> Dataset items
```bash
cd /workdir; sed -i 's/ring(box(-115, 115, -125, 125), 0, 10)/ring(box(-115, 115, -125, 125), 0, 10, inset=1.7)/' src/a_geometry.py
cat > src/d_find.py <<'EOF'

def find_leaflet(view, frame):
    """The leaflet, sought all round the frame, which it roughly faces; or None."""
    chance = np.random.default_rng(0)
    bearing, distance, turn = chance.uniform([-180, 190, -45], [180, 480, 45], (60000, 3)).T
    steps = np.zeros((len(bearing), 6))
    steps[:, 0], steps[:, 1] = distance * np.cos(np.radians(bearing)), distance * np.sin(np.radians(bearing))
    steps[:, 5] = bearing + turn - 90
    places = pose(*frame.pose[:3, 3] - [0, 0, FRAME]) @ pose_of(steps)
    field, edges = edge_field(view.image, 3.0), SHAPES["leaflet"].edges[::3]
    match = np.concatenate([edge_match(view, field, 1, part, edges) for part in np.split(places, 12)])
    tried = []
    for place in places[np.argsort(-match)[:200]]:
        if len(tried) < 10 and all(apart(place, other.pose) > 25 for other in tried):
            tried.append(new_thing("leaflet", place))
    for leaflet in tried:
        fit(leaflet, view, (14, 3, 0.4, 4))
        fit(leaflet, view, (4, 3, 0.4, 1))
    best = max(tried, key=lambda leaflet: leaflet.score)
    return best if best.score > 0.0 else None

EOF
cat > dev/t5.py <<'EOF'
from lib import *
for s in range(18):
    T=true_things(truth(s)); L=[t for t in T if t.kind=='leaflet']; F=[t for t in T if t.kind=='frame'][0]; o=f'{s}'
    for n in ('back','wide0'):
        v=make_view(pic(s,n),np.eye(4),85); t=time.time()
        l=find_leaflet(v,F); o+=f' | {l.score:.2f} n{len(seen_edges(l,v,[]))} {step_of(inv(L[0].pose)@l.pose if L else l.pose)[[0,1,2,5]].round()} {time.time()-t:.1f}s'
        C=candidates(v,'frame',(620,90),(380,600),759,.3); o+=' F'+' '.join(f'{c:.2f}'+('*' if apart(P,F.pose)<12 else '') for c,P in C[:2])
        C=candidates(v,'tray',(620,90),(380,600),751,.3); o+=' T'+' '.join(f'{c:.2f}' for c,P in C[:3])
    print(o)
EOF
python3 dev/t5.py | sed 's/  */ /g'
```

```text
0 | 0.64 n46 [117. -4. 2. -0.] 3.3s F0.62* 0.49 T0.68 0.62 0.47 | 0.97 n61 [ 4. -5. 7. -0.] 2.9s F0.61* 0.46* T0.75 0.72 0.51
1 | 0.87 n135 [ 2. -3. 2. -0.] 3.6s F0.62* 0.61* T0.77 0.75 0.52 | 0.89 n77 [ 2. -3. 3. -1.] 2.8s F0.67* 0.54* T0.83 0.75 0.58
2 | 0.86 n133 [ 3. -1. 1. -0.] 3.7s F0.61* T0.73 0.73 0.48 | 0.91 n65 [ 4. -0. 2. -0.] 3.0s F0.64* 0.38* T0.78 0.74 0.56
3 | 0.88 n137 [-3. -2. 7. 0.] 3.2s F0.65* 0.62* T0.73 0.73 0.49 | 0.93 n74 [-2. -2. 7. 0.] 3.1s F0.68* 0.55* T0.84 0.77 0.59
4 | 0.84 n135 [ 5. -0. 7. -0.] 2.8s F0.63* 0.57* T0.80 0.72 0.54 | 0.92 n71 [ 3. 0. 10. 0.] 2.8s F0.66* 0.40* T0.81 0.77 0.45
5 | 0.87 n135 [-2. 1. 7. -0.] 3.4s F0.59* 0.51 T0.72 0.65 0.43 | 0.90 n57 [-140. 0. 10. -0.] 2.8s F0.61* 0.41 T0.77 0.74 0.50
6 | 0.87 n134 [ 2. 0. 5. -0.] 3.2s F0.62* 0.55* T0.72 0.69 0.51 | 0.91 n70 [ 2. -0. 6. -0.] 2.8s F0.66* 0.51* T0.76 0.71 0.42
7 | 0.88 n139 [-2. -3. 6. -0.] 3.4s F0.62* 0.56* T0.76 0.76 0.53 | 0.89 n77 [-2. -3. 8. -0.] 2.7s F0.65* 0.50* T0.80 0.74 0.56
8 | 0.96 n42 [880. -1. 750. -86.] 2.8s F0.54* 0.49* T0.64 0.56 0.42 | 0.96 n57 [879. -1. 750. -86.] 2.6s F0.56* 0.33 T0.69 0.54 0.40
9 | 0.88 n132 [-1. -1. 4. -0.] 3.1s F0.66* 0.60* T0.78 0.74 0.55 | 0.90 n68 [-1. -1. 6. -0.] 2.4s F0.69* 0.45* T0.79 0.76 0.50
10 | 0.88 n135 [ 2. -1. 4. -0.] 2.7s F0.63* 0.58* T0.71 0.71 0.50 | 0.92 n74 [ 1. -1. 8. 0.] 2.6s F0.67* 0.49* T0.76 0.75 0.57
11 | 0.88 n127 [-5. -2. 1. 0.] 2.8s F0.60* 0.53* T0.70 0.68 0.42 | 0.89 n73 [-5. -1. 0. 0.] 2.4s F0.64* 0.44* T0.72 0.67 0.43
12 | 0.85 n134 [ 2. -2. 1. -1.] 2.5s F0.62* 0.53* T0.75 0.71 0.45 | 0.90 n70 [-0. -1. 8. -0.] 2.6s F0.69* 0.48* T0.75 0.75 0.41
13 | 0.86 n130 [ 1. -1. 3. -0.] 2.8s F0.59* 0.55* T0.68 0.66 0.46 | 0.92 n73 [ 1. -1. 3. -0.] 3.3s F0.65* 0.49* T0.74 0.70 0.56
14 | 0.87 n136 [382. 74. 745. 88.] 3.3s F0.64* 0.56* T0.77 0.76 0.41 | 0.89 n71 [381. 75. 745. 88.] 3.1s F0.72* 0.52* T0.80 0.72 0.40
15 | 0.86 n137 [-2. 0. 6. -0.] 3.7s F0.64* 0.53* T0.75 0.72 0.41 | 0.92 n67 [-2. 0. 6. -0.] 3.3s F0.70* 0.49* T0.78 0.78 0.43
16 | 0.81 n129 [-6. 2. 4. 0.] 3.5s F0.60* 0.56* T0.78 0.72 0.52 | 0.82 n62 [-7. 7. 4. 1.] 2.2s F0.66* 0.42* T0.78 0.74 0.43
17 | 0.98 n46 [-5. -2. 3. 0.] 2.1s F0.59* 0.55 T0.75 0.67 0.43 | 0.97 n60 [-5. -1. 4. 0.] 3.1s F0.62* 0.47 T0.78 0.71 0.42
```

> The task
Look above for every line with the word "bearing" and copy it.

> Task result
    bearing, distance, turn = chance.uniform([-180, 190, -45], [180, 480, 45], (60000, 3)).T
    steps = np.zeros((len(bearing), 6))
    steps[:, 0], steps[:, 1] = distance * np.cos(np.radians(bearing)), distance * np.sin(np.radians(bearing))
    steps[:, 5] = bearing + turn - 90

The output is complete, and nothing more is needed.